At the heart of most modern IT infrastructures is a data center, something which Cade Girod, TD SYNNEX Product Business Manager for Cisco Data Center, believes many people may misunderstand. “Most people think of data centers as large towers of storage, blades, switches, and racks all in a large, cold storage room,” Girod told EDGE360 Online, “but really that image is just the tip of the iceberg.”
According to Girod, the modern data center has evolved just as much as the rest of the IT channel as new software solutions, computing processes, and cloud infrastructures came online. In fact, “the trajectory of data centers is now aligned with the focus on optimization present throughout the channel.”
Optimization is at the heart of many of the industry’s movements today, thanks in large part to the changes that the cloud has brought. “While a modern data center hasn’t changed all that much, if you dig deeper there are tons of apps, storage, public and private clouds, all of which need to be accessed,” Girod continued. “The data center is the brain of the organization, and that role has taken on even more importance now and will continue to become more important as time goes on.”
Among the many changes, Girod sees four major areas that will impact the data center of the future. Chief among them is that storage and computing power are becoming more and more powerful as time goes on. “The physical structures, servers, and even storage capacities will continue to be pushed to the limit by the software they are running,” Girod said.
Second, and as a result of number one, Girod sees ample opportunity for major advancements in cooling technology. “It’s a well-known fact that server rooms run hot, will increase the computing power, and that temperature just keeps going up,” Girod said. “You can’t run a server room hot, or else you run the risk of melting everything.” The evolution Girod sees as the answer to this challenge is the use of liquid cooling solutions that can work in conjunction with traditional fans to bring down the heat.
Third, is the increased utilization of management software to better utilize storage and applications. “What we see, and what we’re excited to see become more commonplace, is the usage of management software by IT teams to push out updates and patches for whole organizations,” Girod said.
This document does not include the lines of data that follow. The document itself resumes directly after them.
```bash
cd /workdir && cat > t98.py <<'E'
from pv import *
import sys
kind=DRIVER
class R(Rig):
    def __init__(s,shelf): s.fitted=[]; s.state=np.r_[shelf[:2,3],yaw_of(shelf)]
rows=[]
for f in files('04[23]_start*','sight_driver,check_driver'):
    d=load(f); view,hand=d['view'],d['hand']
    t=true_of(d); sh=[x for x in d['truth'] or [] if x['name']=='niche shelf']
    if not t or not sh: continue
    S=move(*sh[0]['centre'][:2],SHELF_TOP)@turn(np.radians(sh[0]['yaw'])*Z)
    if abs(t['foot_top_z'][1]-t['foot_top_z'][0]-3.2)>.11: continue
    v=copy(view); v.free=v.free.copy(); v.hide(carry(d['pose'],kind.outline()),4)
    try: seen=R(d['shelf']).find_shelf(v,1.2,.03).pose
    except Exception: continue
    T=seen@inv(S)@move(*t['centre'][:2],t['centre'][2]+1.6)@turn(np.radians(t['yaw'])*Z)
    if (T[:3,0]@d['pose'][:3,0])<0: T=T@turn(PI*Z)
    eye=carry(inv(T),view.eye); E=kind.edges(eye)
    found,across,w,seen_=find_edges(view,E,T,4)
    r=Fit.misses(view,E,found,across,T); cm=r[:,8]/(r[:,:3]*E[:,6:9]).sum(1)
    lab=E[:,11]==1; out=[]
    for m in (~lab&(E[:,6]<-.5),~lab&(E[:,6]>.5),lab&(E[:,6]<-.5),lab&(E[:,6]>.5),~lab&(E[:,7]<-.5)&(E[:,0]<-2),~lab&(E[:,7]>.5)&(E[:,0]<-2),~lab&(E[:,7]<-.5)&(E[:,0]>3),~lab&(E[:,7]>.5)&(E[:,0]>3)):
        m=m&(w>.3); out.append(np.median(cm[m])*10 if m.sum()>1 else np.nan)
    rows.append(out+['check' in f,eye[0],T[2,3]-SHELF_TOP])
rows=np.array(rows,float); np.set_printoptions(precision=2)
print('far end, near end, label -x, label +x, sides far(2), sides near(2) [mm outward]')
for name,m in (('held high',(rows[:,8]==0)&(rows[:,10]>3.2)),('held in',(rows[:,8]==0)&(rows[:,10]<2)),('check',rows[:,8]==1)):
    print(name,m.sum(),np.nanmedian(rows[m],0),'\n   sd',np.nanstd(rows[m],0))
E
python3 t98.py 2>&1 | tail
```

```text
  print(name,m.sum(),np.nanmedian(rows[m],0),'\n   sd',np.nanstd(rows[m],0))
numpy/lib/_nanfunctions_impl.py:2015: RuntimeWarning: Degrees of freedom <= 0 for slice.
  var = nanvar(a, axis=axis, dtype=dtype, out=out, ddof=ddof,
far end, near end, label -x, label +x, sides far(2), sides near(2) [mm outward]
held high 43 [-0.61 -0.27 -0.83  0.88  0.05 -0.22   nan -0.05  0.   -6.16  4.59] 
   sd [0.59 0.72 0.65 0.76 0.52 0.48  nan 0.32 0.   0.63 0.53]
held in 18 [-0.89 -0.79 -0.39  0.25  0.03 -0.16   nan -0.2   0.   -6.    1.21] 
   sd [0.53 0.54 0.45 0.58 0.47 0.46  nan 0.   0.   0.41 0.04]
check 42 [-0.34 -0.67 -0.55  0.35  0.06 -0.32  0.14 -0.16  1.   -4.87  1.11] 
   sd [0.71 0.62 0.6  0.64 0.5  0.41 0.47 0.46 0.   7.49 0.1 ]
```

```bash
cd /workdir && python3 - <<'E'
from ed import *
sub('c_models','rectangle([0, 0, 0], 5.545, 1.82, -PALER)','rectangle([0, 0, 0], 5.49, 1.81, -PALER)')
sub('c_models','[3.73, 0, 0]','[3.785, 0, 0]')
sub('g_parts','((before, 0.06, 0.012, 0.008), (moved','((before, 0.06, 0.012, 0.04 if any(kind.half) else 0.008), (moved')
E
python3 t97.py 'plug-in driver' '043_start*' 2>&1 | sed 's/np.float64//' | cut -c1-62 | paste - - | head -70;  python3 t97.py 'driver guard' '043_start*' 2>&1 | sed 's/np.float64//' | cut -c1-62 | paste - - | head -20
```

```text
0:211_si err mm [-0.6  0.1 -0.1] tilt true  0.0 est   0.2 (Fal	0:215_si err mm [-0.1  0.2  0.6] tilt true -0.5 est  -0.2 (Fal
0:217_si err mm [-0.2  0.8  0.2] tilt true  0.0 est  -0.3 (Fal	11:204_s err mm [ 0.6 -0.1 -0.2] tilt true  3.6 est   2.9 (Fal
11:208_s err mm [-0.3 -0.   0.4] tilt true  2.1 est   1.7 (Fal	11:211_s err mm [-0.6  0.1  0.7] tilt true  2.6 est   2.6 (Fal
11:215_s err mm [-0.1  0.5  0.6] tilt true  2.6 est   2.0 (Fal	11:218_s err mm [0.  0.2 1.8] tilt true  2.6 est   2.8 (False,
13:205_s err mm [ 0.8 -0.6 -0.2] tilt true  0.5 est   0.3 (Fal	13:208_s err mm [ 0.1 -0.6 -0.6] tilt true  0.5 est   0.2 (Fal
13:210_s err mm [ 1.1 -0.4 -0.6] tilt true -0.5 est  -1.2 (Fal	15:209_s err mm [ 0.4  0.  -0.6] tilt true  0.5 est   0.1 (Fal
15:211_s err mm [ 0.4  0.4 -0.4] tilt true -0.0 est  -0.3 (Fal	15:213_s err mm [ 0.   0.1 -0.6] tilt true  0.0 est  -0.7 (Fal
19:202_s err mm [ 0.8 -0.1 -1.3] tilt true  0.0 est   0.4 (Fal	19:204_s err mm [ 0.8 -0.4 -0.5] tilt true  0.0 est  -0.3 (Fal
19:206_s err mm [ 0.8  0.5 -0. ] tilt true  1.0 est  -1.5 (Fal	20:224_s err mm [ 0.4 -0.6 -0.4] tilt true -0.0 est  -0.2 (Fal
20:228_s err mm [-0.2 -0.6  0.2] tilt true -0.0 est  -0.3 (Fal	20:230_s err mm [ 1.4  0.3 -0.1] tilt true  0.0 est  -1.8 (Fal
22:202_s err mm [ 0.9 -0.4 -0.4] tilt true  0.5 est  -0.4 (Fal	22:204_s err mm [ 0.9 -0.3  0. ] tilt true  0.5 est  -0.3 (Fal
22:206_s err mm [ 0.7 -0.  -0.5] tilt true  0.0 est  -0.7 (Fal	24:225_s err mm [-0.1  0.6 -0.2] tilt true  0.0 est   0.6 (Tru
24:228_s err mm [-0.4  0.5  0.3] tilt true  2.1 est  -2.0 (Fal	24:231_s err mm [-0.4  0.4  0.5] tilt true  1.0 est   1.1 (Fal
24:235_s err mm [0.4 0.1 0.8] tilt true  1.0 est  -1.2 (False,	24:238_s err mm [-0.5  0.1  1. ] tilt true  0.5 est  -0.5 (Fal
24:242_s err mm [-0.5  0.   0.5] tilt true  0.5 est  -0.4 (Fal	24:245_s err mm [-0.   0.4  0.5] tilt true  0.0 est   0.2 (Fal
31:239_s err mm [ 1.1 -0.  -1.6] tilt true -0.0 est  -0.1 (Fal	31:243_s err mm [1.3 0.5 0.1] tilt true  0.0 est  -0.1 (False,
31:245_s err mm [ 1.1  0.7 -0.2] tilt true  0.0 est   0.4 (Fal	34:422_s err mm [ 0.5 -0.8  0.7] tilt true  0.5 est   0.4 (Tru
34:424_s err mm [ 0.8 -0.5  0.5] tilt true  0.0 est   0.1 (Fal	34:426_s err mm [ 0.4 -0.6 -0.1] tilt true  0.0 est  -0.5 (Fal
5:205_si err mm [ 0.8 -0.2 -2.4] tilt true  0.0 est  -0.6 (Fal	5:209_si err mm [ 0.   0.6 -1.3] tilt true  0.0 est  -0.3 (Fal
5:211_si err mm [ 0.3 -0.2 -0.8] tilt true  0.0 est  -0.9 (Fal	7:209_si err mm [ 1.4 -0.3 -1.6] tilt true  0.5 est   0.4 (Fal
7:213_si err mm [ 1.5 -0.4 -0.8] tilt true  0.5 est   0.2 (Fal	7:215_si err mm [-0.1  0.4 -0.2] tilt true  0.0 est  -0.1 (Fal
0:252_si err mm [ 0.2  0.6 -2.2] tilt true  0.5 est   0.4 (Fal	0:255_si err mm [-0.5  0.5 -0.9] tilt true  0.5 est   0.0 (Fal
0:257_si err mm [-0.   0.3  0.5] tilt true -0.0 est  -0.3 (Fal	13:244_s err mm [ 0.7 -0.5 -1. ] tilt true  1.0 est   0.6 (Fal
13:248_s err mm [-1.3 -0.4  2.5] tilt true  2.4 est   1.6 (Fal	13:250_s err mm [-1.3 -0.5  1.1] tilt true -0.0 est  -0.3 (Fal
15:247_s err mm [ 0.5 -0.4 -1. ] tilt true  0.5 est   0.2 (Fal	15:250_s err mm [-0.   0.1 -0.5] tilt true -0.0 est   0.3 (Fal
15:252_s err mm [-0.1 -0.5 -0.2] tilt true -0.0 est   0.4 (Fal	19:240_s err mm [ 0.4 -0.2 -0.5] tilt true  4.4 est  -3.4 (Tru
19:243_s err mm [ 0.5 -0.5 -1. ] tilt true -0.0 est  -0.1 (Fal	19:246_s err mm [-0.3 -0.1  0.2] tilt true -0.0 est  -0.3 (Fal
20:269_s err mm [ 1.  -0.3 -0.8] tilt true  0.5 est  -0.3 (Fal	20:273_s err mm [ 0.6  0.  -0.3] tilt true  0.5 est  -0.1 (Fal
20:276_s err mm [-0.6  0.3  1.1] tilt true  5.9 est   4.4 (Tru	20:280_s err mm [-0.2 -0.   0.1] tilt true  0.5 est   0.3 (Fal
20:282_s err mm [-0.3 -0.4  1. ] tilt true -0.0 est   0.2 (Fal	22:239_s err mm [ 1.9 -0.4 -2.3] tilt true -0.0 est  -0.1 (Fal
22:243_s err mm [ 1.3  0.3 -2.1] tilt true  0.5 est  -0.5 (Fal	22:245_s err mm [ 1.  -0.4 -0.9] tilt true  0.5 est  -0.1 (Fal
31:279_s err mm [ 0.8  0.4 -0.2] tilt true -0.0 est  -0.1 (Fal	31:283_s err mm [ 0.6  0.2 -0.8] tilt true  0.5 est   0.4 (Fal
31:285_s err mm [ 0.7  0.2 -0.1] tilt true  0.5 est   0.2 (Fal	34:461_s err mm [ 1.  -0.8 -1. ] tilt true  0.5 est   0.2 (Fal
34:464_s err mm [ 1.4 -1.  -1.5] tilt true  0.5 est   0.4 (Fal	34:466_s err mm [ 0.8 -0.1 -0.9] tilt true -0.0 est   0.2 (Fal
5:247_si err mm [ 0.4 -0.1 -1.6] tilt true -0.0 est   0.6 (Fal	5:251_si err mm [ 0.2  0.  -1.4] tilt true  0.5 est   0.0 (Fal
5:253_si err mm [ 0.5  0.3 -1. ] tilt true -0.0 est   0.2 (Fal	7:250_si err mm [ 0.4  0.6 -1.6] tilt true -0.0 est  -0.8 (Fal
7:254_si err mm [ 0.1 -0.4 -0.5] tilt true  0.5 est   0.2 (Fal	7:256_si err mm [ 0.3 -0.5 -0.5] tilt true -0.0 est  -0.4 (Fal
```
With entire companies operating in the same data center, the ability for all devices under its management to receive security or accessibility updates in unison would create a more secure and efficient system.
Finally, Girod hopes that all these changes will free up IT staff to focus on other tasks instead of chasing optimization goals. “When an IT team can spend its time and resources on an actual project and not on optimization or bug fixing, it can really benefit a company over the long run,” Girod said.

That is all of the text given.